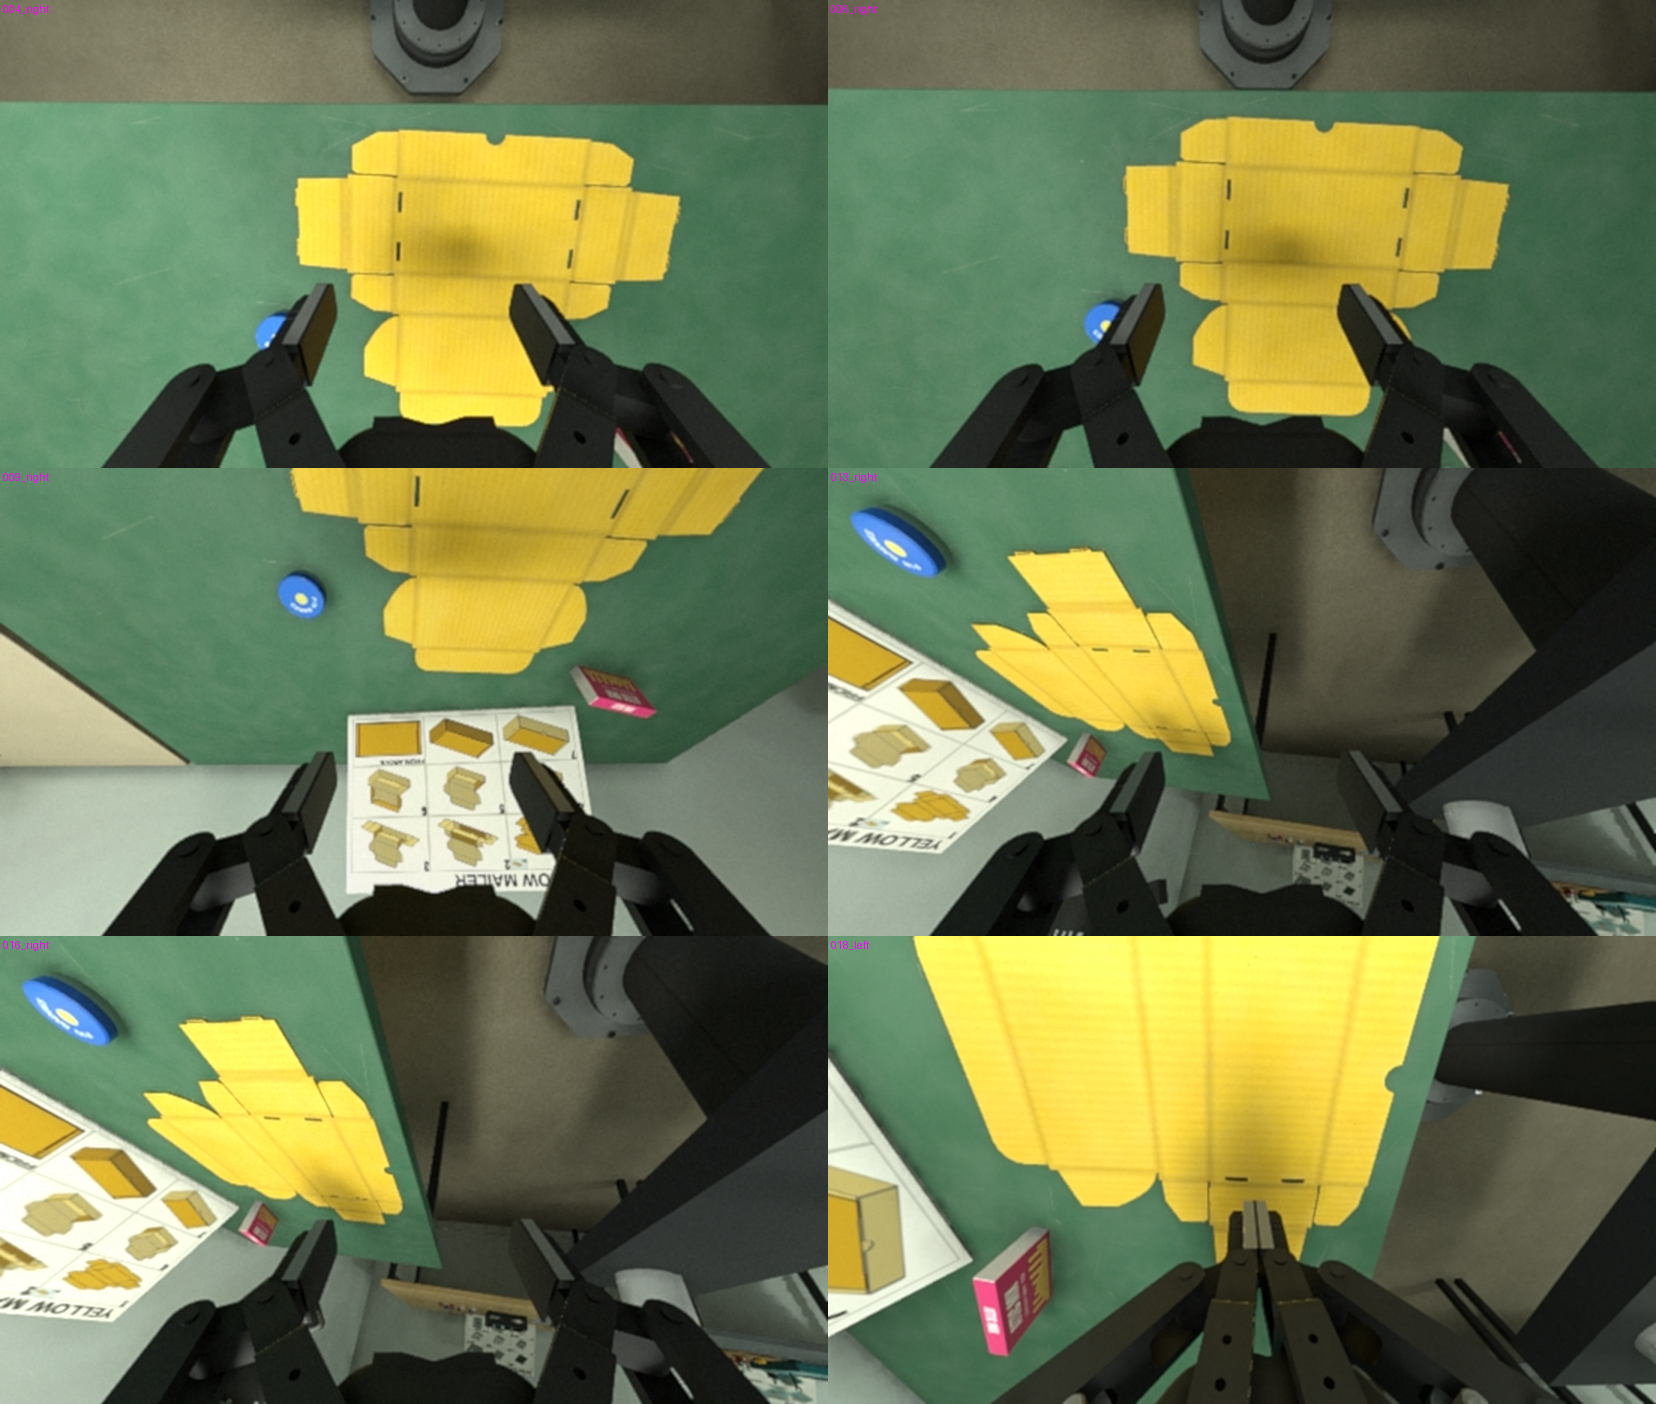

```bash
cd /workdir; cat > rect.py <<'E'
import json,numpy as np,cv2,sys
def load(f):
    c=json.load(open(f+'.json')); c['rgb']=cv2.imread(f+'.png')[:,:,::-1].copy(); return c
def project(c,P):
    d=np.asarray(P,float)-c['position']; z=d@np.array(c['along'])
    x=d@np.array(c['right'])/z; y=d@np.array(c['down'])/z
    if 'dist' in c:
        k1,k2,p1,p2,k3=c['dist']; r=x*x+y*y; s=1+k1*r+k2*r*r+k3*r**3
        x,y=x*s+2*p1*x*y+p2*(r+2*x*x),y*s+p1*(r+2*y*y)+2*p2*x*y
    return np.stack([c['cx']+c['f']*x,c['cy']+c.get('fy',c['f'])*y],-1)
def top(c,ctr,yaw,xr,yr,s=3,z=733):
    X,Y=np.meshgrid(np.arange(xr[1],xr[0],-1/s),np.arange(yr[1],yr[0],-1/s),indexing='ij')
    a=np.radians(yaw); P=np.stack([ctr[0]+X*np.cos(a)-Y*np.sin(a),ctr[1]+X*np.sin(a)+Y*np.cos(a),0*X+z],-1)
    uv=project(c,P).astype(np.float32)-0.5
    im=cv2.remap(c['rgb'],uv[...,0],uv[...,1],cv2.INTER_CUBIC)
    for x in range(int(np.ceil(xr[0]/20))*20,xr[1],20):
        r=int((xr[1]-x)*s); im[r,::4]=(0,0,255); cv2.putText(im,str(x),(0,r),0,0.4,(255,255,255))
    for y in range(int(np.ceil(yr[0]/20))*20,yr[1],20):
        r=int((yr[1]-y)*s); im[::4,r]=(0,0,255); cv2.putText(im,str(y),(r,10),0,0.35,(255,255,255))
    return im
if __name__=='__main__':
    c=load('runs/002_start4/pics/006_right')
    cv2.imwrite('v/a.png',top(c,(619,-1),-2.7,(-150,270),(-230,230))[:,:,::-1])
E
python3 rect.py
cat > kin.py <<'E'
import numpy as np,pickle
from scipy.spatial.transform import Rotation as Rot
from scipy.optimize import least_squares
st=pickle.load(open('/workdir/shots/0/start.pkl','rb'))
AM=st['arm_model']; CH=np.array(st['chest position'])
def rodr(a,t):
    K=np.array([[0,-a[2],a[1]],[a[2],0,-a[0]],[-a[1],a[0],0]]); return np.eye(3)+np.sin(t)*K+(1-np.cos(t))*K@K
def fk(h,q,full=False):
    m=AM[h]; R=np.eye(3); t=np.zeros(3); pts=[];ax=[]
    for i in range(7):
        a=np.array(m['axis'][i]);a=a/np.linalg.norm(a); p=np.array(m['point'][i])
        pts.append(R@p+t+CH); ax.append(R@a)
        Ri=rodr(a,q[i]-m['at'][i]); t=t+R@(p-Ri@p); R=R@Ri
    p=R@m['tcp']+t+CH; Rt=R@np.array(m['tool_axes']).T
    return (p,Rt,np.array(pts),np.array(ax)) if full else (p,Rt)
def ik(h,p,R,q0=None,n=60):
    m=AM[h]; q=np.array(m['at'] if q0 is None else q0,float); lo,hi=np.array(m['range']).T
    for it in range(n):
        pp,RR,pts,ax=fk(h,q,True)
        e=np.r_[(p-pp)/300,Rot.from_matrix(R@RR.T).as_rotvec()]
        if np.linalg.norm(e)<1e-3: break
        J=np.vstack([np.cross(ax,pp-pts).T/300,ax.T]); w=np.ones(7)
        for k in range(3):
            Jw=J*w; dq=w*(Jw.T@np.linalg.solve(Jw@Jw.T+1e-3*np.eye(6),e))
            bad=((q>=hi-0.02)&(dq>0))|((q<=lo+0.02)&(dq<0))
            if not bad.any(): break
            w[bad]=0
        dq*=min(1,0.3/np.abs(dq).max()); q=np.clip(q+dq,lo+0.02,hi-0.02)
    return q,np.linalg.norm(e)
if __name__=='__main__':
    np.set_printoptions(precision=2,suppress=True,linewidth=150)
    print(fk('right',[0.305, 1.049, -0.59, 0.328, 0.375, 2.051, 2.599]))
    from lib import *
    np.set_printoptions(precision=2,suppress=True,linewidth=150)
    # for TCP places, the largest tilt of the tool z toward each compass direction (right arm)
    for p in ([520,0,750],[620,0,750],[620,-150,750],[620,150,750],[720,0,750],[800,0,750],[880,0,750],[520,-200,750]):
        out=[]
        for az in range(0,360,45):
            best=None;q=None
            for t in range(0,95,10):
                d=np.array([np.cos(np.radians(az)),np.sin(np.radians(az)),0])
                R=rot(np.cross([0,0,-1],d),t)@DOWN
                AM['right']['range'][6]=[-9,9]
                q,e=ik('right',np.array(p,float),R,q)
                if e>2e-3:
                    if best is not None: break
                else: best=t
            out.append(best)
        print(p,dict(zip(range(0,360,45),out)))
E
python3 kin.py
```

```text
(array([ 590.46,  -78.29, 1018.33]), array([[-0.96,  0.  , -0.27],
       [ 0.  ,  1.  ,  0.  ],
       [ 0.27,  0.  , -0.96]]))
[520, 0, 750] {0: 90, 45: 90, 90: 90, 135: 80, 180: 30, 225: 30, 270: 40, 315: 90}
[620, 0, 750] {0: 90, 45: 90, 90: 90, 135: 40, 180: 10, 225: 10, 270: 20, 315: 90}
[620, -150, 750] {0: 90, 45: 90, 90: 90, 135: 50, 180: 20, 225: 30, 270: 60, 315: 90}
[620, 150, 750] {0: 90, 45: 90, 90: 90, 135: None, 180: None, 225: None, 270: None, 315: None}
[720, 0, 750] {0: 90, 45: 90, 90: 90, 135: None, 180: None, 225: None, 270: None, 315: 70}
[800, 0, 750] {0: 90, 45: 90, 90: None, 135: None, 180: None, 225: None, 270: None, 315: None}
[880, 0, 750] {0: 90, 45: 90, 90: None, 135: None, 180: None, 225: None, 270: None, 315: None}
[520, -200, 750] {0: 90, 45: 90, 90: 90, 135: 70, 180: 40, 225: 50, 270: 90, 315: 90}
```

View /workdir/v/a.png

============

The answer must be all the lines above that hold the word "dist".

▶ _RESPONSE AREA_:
    if 'dist' in c:
        k1,k2,p1,p2,k3=c['dist']; r=x*x+y*y; s=1+k1*r+k2*r*r+k3*r**3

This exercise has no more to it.